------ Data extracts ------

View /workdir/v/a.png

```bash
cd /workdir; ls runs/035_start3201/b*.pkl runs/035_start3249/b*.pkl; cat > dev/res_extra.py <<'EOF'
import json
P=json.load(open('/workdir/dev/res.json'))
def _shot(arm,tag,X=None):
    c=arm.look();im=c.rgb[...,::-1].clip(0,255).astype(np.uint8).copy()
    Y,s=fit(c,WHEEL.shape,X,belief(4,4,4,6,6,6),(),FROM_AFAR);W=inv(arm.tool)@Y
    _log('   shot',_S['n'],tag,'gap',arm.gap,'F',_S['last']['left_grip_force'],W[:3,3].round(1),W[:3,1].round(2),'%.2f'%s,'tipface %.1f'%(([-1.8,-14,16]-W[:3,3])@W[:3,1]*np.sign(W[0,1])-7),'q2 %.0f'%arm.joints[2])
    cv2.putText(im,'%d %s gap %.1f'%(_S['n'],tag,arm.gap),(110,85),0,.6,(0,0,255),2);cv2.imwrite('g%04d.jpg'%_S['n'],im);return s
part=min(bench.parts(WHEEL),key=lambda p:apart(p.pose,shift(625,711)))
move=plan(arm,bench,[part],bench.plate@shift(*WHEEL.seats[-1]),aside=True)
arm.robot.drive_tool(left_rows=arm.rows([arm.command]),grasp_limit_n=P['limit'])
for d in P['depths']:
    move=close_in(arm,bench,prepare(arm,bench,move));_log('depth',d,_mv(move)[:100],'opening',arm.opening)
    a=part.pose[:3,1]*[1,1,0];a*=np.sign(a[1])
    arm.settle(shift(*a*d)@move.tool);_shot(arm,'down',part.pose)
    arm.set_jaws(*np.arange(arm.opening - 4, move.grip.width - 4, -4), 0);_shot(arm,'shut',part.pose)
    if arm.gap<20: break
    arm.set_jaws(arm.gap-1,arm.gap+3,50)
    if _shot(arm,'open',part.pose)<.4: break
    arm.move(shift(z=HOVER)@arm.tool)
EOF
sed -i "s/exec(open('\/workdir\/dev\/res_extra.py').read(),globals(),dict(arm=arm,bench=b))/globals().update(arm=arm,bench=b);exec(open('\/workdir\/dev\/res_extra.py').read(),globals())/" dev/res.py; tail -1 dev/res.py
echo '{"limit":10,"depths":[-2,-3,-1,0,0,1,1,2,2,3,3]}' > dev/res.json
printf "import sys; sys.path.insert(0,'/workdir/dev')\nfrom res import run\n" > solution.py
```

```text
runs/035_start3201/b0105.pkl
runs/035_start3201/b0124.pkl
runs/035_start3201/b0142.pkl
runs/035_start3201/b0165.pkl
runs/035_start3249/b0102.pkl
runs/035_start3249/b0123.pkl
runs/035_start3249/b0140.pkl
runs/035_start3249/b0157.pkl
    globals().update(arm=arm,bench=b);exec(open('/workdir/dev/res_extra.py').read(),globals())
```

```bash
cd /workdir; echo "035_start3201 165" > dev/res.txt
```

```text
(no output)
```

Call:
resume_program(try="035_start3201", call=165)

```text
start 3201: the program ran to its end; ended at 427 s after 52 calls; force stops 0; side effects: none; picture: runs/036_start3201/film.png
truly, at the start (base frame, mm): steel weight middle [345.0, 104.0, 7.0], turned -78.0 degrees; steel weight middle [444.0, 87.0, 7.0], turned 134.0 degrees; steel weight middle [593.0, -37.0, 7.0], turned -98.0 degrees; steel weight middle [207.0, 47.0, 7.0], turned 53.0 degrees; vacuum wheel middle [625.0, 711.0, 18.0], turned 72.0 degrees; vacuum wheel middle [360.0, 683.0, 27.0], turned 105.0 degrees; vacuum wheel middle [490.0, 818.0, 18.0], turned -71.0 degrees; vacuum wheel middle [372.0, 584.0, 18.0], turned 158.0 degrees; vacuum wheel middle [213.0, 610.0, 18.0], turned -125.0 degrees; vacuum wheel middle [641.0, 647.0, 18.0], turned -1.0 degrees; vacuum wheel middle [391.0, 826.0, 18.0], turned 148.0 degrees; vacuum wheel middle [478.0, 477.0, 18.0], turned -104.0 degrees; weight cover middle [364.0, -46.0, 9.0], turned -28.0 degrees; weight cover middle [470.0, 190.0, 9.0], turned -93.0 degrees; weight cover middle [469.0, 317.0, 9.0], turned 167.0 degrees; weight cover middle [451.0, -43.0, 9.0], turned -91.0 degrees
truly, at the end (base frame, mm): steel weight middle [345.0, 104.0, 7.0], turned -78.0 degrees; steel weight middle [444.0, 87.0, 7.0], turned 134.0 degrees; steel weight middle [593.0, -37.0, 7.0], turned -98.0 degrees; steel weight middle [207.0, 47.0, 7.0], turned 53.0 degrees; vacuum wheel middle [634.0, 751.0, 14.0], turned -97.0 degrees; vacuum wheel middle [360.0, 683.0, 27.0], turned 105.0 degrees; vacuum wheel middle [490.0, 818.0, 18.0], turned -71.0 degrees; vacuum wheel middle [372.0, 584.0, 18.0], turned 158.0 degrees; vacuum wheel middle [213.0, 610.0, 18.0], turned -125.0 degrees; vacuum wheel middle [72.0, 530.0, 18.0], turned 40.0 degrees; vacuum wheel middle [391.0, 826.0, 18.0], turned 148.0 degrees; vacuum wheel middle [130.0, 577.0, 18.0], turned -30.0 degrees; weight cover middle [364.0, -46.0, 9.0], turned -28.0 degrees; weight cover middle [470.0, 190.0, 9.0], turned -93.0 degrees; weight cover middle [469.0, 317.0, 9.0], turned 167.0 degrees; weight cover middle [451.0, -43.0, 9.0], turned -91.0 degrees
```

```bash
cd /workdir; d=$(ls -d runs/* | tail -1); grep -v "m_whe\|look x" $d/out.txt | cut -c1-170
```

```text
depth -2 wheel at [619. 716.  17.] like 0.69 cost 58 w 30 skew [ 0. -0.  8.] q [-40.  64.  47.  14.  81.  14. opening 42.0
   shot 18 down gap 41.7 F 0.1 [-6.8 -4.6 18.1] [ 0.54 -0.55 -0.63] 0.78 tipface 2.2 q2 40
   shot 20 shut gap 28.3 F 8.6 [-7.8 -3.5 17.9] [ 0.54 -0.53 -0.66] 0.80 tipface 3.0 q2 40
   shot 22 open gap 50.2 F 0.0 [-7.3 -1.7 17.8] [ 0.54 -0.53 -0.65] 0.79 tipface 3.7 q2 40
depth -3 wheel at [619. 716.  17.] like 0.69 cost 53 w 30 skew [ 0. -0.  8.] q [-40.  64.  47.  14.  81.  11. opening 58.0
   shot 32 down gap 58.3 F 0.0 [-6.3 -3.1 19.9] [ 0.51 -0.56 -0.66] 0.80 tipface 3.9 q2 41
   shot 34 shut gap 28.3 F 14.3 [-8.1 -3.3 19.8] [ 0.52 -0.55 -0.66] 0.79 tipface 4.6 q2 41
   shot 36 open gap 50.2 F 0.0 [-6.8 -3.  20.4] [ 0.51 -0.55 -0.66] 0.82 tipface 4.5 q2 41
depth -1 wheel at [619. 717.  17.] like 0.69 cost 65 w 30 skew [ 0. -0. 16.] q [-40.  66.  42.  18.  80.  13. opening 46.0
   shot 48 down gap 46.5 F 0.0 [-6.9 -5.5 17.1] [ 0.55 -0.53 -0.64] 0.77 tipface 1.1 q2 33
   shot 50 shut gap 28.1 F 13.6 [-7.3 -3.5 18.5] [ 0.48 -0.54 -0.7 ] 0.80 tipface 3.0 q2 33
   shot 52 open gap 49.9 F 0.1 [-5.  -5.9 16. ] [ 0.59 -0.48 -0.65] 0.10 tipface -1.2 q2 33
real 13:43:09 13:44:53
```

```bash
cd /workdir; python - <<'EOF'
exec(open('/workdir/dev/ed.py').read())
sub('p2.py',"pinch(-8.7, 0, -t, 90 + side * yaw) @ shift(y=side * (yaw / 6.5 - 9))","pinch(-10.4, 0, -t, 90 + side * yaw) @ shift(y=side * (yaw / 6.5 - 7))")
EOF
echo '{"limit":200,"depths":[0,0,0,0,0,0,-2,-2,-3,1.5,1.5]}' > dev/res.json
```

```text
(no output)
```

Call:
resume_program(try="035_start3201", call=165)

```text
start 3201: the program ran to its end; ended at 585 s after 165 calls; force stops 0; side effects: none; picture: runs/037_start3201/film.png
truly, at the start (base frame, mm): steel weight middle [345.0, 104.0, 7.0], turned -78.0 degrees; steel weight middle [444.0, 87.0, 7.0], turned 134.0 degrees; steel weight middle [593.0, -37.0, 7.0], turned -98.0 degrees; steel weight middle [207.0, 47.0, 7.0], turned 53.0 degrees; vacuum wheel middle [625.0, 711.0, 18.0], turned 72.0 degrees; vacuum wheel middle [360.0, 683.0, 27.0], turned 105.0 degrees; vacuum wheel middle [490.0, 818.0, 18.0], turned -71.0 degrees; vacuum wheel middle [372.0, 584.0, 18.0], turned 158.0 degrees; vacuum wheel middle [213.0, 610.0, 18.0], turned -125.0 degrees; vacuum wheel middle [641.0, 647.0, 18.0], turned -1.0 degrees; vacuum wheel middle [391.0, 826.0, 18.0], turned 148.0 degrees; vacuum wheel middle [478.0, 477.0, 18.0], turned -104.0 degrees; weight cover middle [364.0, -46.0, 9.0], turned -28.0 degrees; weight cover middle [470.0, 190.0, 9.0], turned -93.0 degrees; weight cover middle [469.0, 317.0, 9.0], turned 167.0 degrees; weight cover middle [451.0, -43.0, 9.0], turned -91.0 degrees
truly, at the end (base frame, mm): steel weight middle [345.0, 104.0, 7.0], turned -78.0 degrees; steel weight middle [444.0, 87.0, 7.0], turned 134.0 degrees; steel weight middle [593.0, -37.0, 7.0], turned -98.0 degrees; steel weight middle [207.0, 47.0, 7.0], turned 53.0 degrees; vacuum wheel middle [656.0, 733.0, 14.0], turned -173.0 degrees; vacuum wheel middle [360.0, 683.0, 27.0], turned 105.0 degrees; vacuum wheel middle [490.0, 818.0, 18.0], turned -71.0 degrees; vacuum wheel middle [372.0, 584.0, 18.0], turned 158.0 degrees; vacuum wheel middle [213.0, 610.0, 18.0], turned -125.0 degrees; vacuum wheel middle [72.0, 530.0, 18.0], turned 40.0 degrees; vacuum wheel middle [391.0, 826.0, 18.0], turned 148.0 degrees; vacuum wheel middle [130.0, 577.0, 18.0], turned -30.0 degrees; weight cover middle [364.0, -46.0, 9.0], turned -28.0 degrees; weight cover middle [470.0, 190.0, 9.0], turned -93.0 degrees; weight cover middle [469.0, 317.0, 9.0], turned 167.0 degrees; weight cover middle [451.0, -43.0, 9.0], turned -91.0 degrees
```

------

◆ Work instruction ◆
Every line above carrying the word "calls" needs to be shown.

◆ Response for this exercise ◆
start 3201: the program ran to its end; ended at 427 s after 52 calls; force stops 0; side effects: none; picture: runs/036_start3201/film.png
start 3201: the program ran to its end; ended at 585 s after 165 calls; force stops 0; side effects: none; picture: runs/037_start3201/film.png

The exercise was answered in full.